定期的に参加者の意志力をディスるという手法
そこで研究チームは、「食事の環境を変えるプログラムのほうがいいのでは?」と考えて、今回の実験を思いついたとのこと。意志力が当てにならないなら、冷蔵庫の中身を変えるようにしたほうが成果が大きいのではないか、という行動経済学ライクな発想になっております。
ただし、この「食環境改善プログラム」では、参加者のセルフコントロールをアップさせるためのテクニックも使われているのがおもしろいポイント。具体的にどのようなものだったかと言いますと、
- 定期的に参加者の意志力をディスる!
といった内容だったらしい。研究者いわく、
私たちは、被験者へ次のように告げた。「あなたたちがダイエットを決意したのは、健康への素晴らしい第一歩です。しかし、ここでみなさんには、ダイエットの途中で必ずつきあたる壁について理解してもらわねばなりません」
のように言いふくめたそうで、ダイエットの出鼻をくじく発言になっております。
ダイエットの成功に現実的な感覚を持つのが大事
もちろん、これは参加者のモチベーションを下げるのが目的じゃなくて、
被験者に嫌なことを言ったのは、決してダイエットの決意をくじくためではない。本当の目的は、普段の食事や環境を長期的に変えていく作業がどれだけ大事かについて、もっと現実的な感覚を持ってもらうためだ。
太りぎみの被験者に現実的なジレンマの感覚を思いおこさせると、短期的に食事の量を制限する効果が得られる。このジレンマとは、いかに自分が太りやすい遺伝子を受け継いでいるかや、環境の変化に弱いかを思い出させるといったことだ。
とのこと。理想的なゴールばかり追うのではなく、厳しい現実を強調したほうがいいんじゃないの?という。
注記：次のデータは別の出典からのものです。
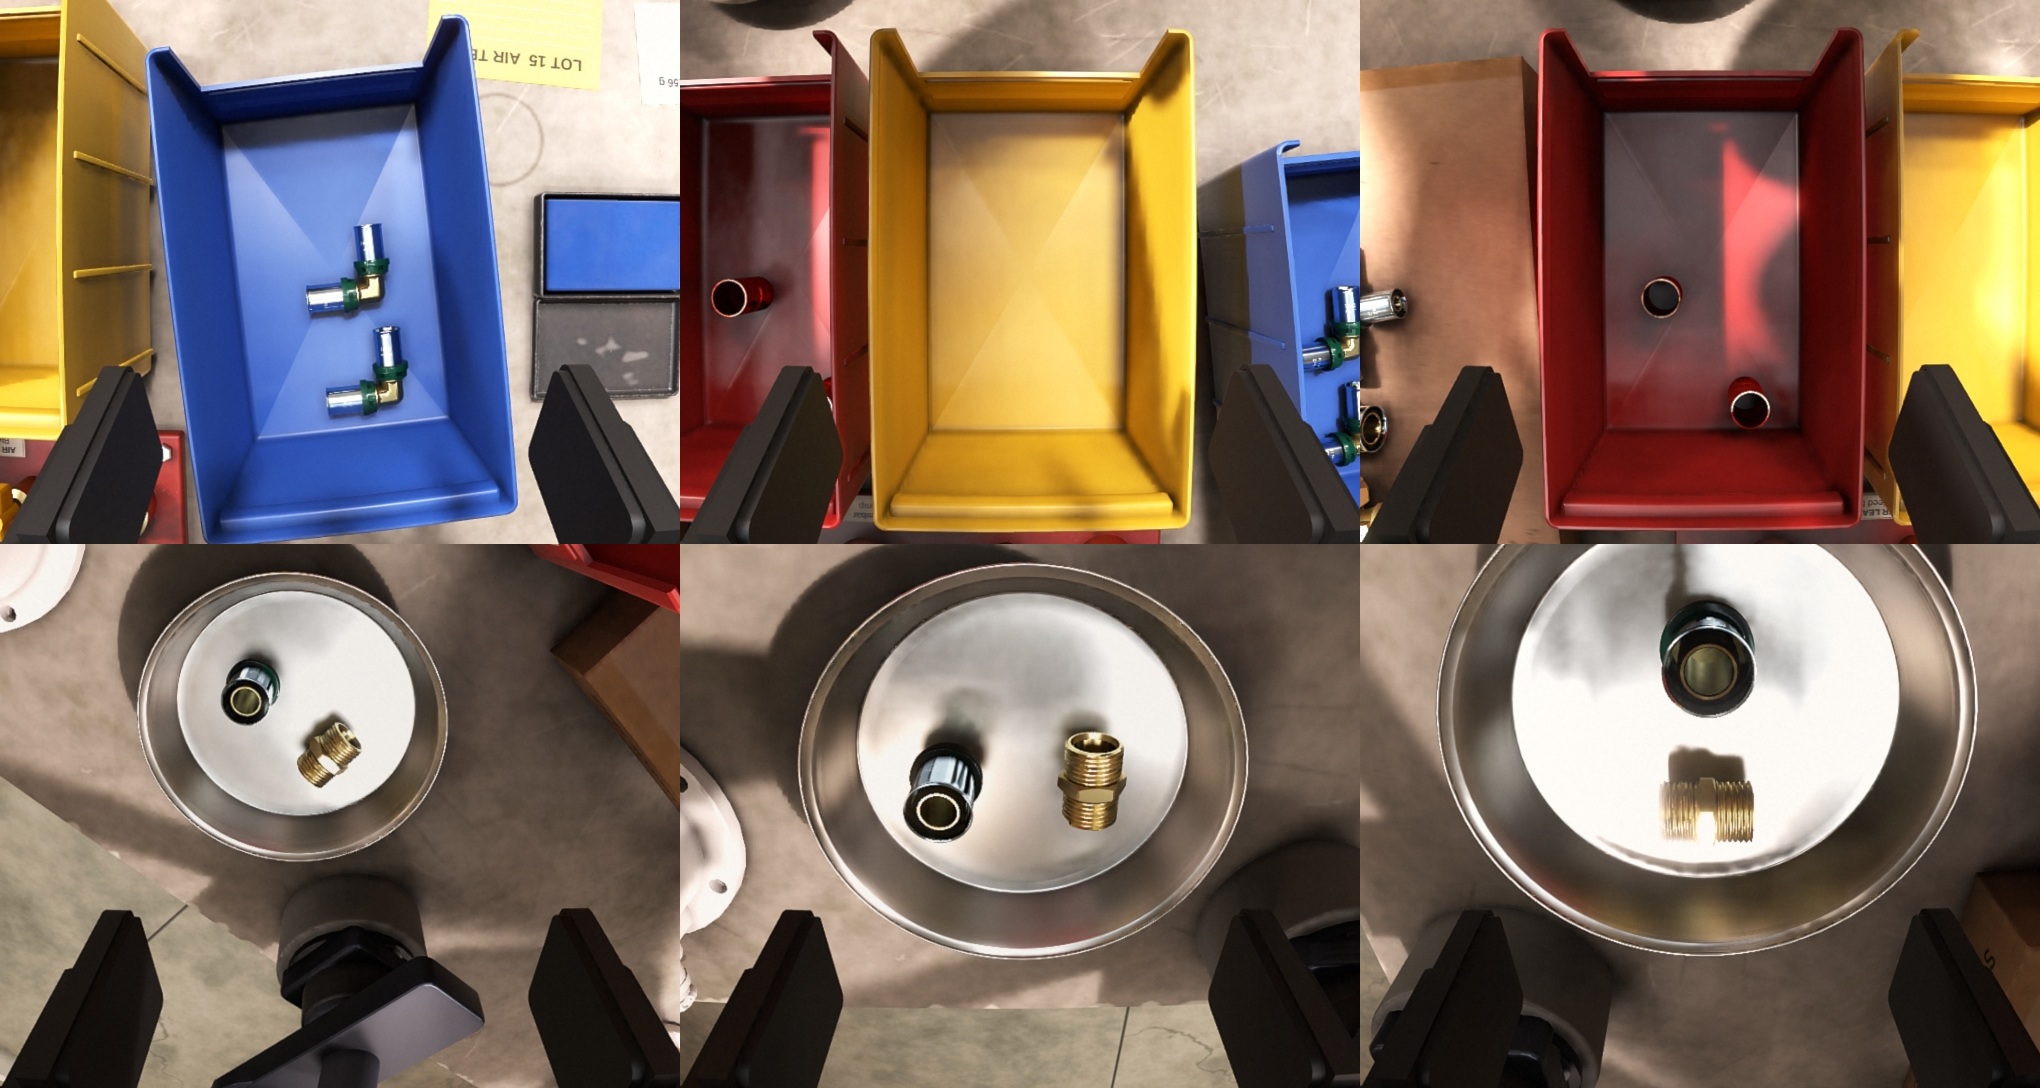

思いついた方も多いでしょうが、ここで研究チームは一種の「心理対比」を使ってるんですな。心理対比は有名なメンタルテクニックで、理想のゴールと目標達成の障害を続けてイメージするというもので、モチベーションアップの効果には定評があるんですよ。くわしくは「「やる気が出ない!」を激しく改善する「心理対比」入門」などをどーぞ。
身が引き締まるような現実を叩きつけたほうが良い
さて、その結果がどうだったかと言うと、
- 環境改善グループがもっとも体重が落ちていた!
だったそうな。実際の数字を見るとそこまでの大差ではないものの、やはり「環境の改善+心理対比」にはちょっとしたアドバンテージがあるのかもですな。
自分のセルフコントロール能力に疑問を持つことで、逆に食事に対するセルフコントロール能力が上がった。
「がんばれば成功できる!」のように安易にはげますよりも、身が引き締まるような現実を叩きつけたほうが良いのだろう。
ってことですので、いまダイエットの停滞にお悩みの方は、
- 心理対比=目標の達成率が2倍に高まる『WOOP』法
などを参考にしてみちゃいかがかと思うわけです。個人的にも、環境の改善はかなり効くよなーと感じてる次第。